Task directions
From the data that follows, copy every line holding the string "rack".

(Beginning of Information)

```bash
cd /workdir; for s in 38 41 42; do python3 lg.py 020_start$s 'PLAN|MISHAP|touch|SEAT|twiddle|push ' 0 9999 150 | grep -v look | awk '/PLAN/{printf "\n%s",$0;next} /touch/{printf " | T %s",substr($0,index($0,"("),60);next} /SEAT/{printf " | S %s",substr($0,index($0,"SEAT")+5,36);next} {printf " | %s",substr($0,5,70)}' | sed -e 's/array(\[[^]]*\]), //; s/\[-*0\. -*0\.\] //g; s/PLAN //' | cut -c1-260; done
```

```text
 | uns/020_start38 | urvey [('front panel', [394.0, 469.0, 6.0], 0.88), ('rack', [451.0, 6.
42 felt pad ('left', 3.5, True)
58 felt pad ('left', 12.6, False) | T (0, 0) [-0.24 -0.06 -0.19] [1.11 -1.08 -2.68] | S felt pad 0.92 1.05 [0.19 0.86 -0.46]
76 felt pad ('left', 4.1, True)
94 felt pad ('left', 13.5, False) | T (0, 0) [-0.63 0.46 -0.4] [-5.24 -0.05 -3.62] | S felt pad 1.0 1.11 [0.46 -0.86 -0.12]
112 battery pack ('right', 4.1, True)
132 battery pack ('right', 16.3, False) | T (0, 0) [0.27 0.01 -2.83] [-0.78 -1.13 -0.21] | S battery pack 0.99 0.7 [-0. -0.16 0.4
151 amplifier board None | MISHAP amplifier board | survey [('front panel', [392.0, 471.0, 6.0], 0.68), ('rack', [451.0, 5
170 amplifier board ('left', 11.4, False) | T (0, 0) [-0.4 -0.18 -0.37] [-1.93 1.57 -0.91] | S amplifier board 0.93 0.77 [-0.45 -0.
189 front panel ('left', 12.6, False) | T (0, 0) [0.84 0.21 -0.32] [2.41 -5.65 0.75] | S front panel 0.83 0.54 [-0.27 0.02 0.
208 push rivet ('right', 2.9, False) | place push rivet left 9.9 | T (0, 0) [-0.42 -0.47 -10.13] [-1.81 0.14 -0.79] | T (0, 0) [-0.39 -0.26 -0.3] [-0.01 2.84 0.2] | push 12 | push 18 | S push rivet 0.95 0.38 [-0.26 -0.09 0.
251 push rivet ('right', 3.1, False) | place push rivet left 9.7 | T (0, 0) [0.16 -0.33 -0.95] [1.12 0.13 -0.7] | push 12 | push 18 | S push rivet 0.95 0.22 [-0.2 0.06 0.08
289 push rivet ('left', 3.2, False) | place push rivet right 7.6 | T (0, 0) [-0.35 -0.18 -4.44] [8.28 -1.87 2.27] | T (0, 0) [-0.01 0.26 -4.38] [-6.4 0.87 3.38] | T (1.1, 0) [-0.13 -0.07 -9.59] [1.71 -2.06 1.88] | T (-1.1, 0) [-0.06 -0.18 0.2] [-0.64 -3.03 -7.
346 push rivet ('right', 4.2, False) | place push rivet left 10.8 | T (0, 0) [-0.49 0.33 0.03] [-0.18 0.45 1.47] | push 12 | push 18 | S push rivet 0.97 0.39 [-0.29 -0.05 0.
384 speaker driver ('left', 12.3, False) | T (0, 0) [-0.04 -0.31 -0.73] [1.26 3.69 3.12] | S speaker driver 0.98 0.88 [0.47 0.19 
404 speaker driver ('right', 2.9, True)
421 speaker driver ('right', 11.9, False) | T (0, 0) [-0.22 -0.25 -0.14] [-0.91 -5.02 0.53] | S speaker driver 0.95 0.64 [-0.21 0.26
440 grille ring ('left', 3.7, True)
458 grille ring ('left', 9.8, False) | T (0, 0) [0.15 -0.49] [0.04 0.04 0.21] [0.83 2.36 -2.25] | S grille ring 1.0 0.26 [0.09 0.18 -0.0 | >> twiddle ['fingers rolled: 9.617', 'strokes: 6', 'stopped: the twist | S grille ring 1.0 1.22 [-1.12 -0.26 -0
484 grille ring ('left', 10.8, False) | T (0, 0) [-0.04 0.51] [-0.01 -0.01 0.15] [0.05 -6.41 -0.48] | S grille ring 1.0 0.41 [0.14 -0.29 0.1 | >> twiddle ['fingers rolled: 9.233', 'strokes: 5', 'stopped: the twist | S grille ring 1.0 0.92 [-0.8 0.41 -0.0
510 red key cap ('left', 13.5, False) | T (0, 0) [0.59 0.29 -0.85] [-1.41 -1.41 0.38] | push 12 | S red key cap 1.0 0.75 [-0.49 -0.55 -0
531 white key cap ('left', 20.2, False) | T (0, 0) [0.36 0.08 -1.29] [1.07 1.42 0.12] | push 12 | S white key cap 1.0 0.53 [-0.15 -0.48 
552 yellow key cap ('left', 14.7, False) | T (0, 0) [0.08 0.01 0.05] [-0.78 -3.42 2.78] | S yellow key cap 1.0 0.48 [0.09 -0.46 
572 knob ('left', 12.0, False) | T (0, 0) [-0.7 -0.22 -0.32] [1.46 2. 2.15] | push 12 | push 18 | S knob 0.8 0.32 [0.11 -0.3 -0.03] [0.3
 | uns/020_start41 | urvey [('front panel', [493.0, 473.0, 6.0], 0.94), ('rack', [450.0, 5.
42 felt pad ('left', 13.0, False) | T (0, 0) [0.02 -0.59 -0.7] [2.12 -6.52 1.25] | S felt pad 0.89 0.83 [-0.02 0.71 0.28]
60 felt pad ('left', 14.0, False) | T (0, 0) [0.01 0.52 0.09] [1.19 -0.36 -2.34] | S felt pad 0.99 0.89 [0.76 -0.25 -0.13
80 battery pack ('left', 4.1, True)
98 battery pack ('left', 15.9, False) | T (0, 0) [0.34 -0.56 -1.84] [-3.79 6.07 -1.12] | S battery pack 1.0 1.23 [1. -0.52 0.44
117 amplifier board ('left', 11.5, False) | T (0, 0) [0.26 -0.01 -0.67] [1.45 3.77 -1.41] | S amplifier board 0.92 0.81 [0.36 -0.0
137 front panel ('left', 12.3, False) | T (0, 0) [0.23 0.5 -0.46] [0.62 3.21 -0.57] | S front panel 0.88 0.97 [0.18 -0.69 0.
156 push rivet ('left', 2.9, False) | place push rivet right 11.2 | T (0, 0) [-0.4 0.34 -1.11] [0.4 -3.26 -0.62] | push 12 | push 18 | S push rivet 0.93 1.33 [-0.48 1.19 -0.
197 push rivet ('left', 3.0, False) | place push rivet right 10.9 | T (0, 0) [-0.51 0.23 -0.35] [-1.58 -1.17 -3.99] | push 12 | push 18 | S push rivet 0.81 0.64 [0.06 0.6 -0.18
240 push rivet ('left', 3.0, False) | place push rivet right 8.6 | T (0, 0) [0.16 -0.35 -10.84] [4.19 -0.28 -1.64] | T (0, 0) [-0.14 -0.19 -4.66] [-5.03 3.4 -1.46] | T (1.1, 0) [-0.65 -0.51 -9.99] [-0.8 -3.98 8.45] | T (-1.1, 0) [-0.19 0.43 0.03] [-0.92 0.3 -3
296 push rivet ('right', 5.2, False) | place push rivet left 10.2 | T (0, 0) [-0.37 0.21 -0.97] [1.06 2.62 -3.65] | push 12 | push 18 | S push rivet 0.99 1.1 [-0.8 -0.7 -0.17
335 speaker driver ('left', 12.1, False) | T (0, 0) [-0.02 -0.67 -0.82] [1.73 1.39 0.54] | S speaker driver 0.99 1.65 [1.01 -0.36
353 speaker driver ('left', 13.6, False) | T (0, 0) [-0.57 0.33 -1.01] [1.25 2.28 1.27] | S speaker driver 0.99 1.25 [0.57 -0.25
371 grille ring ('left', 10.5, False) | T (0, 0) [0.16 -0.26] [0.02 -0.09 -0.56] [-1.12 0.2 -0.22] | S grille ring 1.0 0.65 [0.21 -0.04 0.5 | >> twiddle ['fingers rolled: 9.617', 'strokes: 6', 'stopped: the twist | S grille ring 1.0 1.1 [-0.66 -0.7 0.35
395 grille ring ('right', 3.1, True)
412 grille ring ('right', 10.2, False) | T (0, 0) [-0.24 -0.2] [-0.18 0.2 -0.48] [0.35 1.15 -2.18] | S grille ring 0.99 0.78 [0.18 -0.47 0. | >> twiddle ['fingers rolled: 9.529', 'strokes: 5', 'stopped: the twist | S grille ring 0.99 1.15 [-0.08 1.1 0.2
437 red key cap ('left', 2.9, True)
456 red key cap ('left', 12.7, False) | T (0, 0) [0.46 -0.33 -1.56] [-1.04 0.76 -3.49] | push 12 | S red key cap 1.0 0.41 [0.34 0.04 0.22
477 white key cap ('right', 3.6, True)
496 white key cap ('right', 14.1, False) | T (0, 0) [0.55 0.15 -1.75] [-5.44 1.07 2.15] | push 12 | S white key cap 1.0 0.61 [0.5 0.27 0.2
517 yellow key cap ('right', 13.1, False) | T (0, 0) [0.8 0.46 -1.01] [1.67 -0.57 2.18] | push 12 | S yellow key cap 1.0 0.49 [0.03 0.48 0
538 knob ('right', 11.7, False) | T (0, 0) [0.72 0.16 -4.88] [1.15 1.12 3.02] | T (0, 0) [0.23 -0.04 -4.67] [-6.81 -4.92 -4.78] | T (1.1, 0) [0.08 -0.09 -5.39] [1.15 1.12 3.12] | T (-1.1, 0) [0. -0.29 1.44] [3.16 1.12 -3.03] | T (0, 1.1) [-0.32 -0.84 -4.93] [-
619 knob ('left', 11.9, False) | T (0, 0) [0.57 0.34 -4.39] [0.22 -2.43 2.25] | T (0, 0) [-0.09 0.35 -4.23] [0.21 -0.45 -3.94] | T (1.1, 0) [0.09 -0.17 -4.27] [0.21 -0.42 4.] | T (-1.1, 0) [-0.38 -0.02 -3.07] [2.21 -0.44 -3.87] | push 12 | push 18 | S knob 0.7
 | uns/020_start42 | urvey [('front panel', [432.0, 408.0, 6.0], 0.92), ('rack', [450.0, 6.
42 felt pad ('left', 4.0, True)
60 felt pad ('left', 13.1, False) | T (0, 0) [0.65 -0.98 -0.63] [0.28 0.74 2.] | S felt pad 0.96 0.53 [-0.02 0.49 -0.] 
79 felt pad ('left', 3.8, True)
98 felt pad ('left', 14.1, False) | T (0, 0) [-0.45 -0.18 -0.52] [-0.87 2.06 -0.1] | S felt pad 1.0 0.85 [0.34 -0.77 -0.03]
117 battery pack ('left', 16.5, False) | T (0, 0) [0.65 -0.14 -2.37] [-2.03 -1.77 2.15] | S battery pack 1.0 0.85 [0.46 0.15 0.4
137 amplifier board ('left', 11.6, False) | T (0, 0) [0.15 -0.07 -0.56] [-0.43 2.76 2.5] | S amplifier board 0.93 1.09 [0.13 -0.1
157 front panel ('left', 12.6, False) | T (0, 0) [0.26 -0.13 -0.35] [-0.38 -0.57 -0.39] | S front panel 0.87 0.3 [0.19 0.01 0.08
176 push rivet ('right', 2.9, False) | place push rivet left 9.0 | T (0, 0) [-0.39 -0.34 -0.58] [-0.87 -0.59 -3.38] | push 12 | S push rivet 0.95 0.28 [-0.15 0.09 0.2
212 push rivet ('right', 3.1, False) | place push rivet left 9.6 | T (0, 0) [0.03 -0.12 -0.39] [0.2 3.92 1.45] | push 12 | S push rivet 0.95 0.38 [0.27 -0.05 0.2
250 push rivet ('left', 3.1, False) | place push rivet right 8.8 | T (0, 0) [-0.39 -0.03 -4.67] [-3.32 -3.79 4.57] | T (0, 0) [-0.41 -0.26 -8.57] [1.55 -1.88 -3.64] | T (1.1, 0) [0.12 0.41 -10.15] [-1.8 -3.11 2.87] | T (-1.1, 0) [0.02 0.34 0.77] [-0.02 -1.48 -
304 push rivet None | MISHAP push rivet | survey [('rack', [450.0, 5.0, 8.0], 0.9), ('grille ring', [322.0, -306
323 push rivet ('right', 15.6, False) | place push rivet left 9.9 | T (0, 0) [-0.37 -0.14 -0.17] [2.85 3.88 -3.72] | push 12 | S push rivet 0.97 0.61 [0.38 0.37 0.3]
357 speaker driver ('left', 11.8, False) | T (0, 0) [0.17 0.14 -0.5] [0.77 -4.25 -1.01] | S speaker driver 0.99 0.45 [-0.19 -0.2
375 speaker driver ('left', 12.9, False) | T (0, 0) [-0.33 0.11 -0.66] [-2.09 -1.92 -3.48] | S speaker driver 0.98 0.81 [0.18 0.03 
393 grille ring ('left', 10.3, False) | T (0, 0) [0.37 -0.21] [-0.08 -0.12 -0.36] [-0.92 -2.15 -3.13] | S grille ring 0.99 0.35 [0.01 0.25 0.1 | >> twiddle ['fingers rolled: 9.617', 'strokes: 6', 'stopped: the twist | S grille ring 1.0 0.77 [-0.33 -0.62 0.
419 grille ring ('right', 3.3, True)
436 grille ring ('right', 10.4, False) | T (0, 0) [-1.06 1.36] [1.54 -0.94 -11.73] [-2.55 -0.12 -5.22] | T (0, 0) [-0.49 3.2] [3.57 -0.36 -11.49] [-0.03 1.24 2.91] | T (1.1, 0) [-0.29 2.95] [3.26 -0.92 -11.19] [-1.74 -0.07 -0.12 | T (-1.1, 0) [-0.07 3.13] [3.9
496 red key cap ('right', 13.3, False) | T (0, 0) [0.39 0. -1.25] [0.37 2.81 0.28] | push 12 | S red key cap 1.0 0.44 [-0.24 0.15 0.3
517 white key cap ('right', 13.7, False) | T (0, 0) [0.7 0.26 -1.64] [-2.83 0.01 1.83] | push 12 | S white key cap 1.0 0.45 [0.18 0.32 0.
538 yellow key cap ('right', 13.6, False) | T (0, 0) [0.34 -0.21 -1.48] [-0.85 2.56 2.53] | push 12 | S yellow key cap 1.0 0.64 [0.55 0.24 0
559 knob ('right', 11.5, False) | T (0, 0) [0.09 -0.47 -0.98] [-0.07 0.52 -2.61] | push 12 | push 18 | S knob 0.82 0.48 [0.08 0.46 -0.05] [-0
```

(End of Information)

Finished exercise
 | uns/020_start38 | urvey [('front panel', [394.0, 469.0, 6.0], 0.88), ('rack', [451.0, 6.
151 amplifier board None | MISHAP amplifier board | survey [('front panel', [392.0, 471.0, 6.0], 0.68), ('rack', [451.0, 5
 | uns/020_start41 | urvey [('front panel', [493.0, 473.0, 6.0], 0.94), ('rack', [450.0, 5.
 | uns/020_start42 | urvey [('front panel', [432.0, 408.0, 6.0], 0.92), ('rack', [450.0, 6.
304 push rivet None | MISHAP push rivet | survey [('rack', [450.0, 5.0, 8.0], 0.9), ('grille ring', [322.0, -306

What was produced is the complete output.